Puerto Rico is fighting against its creditors, well, negotiating with them and trying to get the best deal it can on paying back its over $72 billion dollars in debt. Some of this fight is public. The island’s governor has announced that Puerto Rico can’t pay it all back ( some disagree ), at least not as it’s currently structured, and that that both taxpayers and creditors will have to make sacrifices. Representatives of hedge funds holding Puerto Rico’s debt have sat down for negotiations. Some of the fight is being waged behind closed doors. Only some of the hedge funds holding Puerto Rico’s debt, including so-called “vulture” lenders, are publically named. It’s not just one loan; the debt is scattered across a number of lenders and Puerto Rican institutions.
Puerto Rico is not making payments on some loans. Last week, Puerto Rico’s Public Finance Corp. failed to pay its creditors, driving that that part of Puerto Rico’s debt toward default. Puerto Rico’s negotiators playing “hard to get” with it’s borrowers on other loans, trying to force deeper concessions. On Thursday, indebted Puerto Rico power utility Prepa rejected a debt restructuring program from its bond holders. As an army of lawyers an army of economists negotiate with mainland bondholders, it appears that Puerto Rico is going to war against its creditors, trying to force the best terms that it possibly can.

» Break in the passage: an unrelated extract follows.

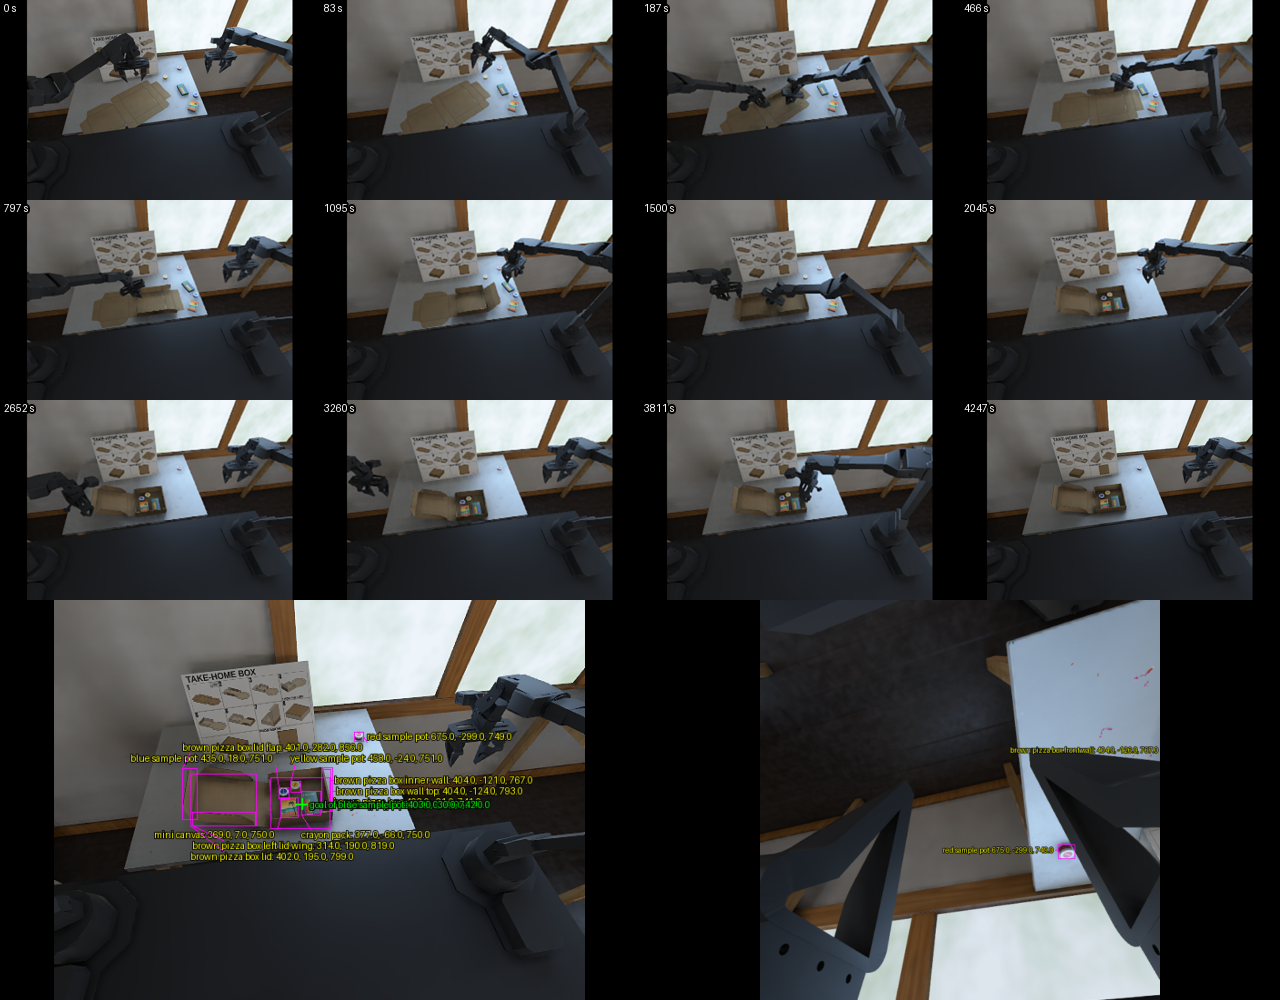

Puerto Rico Has Some Bullets In Its Gun
To understand how Puerto Rico can negotiate with their creditors, we spoke with David Lemke of Waller, a Tennessee-based law firm that reached out to the Latin Times. Lemke knows what these negotiations are like. He represented trustees for holders of water and sewer bonds during Detroit’s bankruptcy in 2013, the largest municipal bankruptcy filing in history. Lemke says that his interest in Puerto Rico is purely academic; according to him neither him nor his firm represent any Puerto Rico bondholders as of press time. Lemke noted how much power Puerto Rico actually has in its negotiations.
Latin Times: Puerto Rico is lobbying congress for a bill that would allow it the same bankruptcy rights as states (it’s a territory). Would that solve the debt crisis?
David Lemke: If the bill that is currently pending is passed, it will permit the Commonwealth of Puerto Rico to authorize its municipalities and public corporations to seek relief under Chapter 9. The legislation will not, however, authorize the Commonwealth itself to file Chapter 9. Therefore, if Congress passes the law, Puerto Rico will not be able to use Chapter 9 to restructure any of its direct obligations, such as its General Obligation (GO) bonds.
LT: Assuming the bill passes, what else can Puerto Rico do?
DL: Puerto Rico, still has some bullets in its gun. First, it may have the practical reality that you can’t squeeze blood from a turnip. If it cannot increase revenues or reduce expenses, then creditors may not have much choice but to accept some kind of compromise.
LT: Puerto Rico’s bondholders can’t pull up in a truck and just repossess the islands assets…
DL: No, not really. Another “bullet” Puerto Rico has the threat of simply not paying and allowing the creditors to seek their remedies. There is a degree of uncertainty over what the creditors can do if Puerto Rico or one of its municipalities or public corporations stops paying. Those creditors who have revenue bonds (e.g., bonds specifically backed by pledged revenues) may have an easier time collecting on their claims.
LT: Did Puerto Rico just fire that “bullet” When the Public Finance Corp. missed a payment?
DL: Maybe, yes. It could be the beginning of the “we’re-just-not-going-to-pay-you” tactic. The deadline for an actual payment default is Aug. 1, and it doesn’t look like they can authorize payment with the legislature out of session until well past that date.
LT: But that’s just one part of a bunch of different corporations and debts. Can Puerto Rico create a policy of nonpayment? What would it look like?
DL: Puerto Rico could actually pass a law to provide from a temporary moratorium. It’s not a clear legal path, but there’s precedent and [favorable] some case law.